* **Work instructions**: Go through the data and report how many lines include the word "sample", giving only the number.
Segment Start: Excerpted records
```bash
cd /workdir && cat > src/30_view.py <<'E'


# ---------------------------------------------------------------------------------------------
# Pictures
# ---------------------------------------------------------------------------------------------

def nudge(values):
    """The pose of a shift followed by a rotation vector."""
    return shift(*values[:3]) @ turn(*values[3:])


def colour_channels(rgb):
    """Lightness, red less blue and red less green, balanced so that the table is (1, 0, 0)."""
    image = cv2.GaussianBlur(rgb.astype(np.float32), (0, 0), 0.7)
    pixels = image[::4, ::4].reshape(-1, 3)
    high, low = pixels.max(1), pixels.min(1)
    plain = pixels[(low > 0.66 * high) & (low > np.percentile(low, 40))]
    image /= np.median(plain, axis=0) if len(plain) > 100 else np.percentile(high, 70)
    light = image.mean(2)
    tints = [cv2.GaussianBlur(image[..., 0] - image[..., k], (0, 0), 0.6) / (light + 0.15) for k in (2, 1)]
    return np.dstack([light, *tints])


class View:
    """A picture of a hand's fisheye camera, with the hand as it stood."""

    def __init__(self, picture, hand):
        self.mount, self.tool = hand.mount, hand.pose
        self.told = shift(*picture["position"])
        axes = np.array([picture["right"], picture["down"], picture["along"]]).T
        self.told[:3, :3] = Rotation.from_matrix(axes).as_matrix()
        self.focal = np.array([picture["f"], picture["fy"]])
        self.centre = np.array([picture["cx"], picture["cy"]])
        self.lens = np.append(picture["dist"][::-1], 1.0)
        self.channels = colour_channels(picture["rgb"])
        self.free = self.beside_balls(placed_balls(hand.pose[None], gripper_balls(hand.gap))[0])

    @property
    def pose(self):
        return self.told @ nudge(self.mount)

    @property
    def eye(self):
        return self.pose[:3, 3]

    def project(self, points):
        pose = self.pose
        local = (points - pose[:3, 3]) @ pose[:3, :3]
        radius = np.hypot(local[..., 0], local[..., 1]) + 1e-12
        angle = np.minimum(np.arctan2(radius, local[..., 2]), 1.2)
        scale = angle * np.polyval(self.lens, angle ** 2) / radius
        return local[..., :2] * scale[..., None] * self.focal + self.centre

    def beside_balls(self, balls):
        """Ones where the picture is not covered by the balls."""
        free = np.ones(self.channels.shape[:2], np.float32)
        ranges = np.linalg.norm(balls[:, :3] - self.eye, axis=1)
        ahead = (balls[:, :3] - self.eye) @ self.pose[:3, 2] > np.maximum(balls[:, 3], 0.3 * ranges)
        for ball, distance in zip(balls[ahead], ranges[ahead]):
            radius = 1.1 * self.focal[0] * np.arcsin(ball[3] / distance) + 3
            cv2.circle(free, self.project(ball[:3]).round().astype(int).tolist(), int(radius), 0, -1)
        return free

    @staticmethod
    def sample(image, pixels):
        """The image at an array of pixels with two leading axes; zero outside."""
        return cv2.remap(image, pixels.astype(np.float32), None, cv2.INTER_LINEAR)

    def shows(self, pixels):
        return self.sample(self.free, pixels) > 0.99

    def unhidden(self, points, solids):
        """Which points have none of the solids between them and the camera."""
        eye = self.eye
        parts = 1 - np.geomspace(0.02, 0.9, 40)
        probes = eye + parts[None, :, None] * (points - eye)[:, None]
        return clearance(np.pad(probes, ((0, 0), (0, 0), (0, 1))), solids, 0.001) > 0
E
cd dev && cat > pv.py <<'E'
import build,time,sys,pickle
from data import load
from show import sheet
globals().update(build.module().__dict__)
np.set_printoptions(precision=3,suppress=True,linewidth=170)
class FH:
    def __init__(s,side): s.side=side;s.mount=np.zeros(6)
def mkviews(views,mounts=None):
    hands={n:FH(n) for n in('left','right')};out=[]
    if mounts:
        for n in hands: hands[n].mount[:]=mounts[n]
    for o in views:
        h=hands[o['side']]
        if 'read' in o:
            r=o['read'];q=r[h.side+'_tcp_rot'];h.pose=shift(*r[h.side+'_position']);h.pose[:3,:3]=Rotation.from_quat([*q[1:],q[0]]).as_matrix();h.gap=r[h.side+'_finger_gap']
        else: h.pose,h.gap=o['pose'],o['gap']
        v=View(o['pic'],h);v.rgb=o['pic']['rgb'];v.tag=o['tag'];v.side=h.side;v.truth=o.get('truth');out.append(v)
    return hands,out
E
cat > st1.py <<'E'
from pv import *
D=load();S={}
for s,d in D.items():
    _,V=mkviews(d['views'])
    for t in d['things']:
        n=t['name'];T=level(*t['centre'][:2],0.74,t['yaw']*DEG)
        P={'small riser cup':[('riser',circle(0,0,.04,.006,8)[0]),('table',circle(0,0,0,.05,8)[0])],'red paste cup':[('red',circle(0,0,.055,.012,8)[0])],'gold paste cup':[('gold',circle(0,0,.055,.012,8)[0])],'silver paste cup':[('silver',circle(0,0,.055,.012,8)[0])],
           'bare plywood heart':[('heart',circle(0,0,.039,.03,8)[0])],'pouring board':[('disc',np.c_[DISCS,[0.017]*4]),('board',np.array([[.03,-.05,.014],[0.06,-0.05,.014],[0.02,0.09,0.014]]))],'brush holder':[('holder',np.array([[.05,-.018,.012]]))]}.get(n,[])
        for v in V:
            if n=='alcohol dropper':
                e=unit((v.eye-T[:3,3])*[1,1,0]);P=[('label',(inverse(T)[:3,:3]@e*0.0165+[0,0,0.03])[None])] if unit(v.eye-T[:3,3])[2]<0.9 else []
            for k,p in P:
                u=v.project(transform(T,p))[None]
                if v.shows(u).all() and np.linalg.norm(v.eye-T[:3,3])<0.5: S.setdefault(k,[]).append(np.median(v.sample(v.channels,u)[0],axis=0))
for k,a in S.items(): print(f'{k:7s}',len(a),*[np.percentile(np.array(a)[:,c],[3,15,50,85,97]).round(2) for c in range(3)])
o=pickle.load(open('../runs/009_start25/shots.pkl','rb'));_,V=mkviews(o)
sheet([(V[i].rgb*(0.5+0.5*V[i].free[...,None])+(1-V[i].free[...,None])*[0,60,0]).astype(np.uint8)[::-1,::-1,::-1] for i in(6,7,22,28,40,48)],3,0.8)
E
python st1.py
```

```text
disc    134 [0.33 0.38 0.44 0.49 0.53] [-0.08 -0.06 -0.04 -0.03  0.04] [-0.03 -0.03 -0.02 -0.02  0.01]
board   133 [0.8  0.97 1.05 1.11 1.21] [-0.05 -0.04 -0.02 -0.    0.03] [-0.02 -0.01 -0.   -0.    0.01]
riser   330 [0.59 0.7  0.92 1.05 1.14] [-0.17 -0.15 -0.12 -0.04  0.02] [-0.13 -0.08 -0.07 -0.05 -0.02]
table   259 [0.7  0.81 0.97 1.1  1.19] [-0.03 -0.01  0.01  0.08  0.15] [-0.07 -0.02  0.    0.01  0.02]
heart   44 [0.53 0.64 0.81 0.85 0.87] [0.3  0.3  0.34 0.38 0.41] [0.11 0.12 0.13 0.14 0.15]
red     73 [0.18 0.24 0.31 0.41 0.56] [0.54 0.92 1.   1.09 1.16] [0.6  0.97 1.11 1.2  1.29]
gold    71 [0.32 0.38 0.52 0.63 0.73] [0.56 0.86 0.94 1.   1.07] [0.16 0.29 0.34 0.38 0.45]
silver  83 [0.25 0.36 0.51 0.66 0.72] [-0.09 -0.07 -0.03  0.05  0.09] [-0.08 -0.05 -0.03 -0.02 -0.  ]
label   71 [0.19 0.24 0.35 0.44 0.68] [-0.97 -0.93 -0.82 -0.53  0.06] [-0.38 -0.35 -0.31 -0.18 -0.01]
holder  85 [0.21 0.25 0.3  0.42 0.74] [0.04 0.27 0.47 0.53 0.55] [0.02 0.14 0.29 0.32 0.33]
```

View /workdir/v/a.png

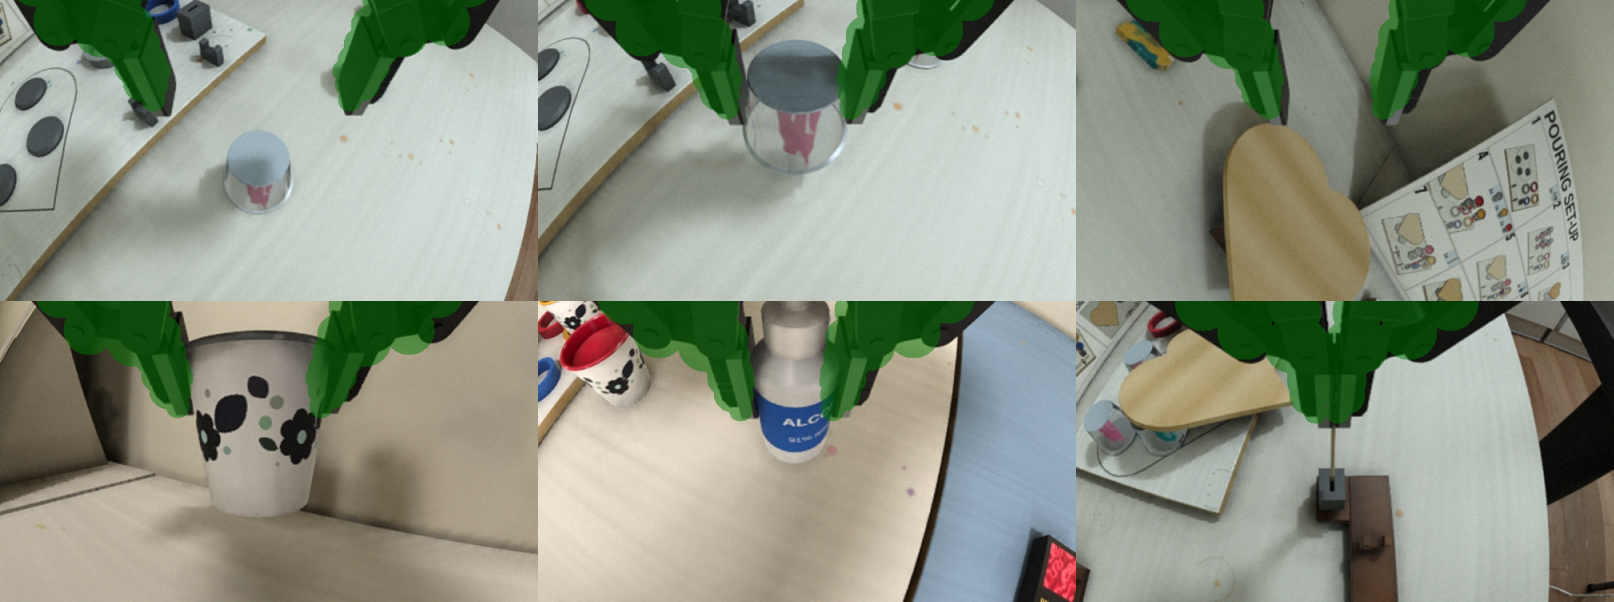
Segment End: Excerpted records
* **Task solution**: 3